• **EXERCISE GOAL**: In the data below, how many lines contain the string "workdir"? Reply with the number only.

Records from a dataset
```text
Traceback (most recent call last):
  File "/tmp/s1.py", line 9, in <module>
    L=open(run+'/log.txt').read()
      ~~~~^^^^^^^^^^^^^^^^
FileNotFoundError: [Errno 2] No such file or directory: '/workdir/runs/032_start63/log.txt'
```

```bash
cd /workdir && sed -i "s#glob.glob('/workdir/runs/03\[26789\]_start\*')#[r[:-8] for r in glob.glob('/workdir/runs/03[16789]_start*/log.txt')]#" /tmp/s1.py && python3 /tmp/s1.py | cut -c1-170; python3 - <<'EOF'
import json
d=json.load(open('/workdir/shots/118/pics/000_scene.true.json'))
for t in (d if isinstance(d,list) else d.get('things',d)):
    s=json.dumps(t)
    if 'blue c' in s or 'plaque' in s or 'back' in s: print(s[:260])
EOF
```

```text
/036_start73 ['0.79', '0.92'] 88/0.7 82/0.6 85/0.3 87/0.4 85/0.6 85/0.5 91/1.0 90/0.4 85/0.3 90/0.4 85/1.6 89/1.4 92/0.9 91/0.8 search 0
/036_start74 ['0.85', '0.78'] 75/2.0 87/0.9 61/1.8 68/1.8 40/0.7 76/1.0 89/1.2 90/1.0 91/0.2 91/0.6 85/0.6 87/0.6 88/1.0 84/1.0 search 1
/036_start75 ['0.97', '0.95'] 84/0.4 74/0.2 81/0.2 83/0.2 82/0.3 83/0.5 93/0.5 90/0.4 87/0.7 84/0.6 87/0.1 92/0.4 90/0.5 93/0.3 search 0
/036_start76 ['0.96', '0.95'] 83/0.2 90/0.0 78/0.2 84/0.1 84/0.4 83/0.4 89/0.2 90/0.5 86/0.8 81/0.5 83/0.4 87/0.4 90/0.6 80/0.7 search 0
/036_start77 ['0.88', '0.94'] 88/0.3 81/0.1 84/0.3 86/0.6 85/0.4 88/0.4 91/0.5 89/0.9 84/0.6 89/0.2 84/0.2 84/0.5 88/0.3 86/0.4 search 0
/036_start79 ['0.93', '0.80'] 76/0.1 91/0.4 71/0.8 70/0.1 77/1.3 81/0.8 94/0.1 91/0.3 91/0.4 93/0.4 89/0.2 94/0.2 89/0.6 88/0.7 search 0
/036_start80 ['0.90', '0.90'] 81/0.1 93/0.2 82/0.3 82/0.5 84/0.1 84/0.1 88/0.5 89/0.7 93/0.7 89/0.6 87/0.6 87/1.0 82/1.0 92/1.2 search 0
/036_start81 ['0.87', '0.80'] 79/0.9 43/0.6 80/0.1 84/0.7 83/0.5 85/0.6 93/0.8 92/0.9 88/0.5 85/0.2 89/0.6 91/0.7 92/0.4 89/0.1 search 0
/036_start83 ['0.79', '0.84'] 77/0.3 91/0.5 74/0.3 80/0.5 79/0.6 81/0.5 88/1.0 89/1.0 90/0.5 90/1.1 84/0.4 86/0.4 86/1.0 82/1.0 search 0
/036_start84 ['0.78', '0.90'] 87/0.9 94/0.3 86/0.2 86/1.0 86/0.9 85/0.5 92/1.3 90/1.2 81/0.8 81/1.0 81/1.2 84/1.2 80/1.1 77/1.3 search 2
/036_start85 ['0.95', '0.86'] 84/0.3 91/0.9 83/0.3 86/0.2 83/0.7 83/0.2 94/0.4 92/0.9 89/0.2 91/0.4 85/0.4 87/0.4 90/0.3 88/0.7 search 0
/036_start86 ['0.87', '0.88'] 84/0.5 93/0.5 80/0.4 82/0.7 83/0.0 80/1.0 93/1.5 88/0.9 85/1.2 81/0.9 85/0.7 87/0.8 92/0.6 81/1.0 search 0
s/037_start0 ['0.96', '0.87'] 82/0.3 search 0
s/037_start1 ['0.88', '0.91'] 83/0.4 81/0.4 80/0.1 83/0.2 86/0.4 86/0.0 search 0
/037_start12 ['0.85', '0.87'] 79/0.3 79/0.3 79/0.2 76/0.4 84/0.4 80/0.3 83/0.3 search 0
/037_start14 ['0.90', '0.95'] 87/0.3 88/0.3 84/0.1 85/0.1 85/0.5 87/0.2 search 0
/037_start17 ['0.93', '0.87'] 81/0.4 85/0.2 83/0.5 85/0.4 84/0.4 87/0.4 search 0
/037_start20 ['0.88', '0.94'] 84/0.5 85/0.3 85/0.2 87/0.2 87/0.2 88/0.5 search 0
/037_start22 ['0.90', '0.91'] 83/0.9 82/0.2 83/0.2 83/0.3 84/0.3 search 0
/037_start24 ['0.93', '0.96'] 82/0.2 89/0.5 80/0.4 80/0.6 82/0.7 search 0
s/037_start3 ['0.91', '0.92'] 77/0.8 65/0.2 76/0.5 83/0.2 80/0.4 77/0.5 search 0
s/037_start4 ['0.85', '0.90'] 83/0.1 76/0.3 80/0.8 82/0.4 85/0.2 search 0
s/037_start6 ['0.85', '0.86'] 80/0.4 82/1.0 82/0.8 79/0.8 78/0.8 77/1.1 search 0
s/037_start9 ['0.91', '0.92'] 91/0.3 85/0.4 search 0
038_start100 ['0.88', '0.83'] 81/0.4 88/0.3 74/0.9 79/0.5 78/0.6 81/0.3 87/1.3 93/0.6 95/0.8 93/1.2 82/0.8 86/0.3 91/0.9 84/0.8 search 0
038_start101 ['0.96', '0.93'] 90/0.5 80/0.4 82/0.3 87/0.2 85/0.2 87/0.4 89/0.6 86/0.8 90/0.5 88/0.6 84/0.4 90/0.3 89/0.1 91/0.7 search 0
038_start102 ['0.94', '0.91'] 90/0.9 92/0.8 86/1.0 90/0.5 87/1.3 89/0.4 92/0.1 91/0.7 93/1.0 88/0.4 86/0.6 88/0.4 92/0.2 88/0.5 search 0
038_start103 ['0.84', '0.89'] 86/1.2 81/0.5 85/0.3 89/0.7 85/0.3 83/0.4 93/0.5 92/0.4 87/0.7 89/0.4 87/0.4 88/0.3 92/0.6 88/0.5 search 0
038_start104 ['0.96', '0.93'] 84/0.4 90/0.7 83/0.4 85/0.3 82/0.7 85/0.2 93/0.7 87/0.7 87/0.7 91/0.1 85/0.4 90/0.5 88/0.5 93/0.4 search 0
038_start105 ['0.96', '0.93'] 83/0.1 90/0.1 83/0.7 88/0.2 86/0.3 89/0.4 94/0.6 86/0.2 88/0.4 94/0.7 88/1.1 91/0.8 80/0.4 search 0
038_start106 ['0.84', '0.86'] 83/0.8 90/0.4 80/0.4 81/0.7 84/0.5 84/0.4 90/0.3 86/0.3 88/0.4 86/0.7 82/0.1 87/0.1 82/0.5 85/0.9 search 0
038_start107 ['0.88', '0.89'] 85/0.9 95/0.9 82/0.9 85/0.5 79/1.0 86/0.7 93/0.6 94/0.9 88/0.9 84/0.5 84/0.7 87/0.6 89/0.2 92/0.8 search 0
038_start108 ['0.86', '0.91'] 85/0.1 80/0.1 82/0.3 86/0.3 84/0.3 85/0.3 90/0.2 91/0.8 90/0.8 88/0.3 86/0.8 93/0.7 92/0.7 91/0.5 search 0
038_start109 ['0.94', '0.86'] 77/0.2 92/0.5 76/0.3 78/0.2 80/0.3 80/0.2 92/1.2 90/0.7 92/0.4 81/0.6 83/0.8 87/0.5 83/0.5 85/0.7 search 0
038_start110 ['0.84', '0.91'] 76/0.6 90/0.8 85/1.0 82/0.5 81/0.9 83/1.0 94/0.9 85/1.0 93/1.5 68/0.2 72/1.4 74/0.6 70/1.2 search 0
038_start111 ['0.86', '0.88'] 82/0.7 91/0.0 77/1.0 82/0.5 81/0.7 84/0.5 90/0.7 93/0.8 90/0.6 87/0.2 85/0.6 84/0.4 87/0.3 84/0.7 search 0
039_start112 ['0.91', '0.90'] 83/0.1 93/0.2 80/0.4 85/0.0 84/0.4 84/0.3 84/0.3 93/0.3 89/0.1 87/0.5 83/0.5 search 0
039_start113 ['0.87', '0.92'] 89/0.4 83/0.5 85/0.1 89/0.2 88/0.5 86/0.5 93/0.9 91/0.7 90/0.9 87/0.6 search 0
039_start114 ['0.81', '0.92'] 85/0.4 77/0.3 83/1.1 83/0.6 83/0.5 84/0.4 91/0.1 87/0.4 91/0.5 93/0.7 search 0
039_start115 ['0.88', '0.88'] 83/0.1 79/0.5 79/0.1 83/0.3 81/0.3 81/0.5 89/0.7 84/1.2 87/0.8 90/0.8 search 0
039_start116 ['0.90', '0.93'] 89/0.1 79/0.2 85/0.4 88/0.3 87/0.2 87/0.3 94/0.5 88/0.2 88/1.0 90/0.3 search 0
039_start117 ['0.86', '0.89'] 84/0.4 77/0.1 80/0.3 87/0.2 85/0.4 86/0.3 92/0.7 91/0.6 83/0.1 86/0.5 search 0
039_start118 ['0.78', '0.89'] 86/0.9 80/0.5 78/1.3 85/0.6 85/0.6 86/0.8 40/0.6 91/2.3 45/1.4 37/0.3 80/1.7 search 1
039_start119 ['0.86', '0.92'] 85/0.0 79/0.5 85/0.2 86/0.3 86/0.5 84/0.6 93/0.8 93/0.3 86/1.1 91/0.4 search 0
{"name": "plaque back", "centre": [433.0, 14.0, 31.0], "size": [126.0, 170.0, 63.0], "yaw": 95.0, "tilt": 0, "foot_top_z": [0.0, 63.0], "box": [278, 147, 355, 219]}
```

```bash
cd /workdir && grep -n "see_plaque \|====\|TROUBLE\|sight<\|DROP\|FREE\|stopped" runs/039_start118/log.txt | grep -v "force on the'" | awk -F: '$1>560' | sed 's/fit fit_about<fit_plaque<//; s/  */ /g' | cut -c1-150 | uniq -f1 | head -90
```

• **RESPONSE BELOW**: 4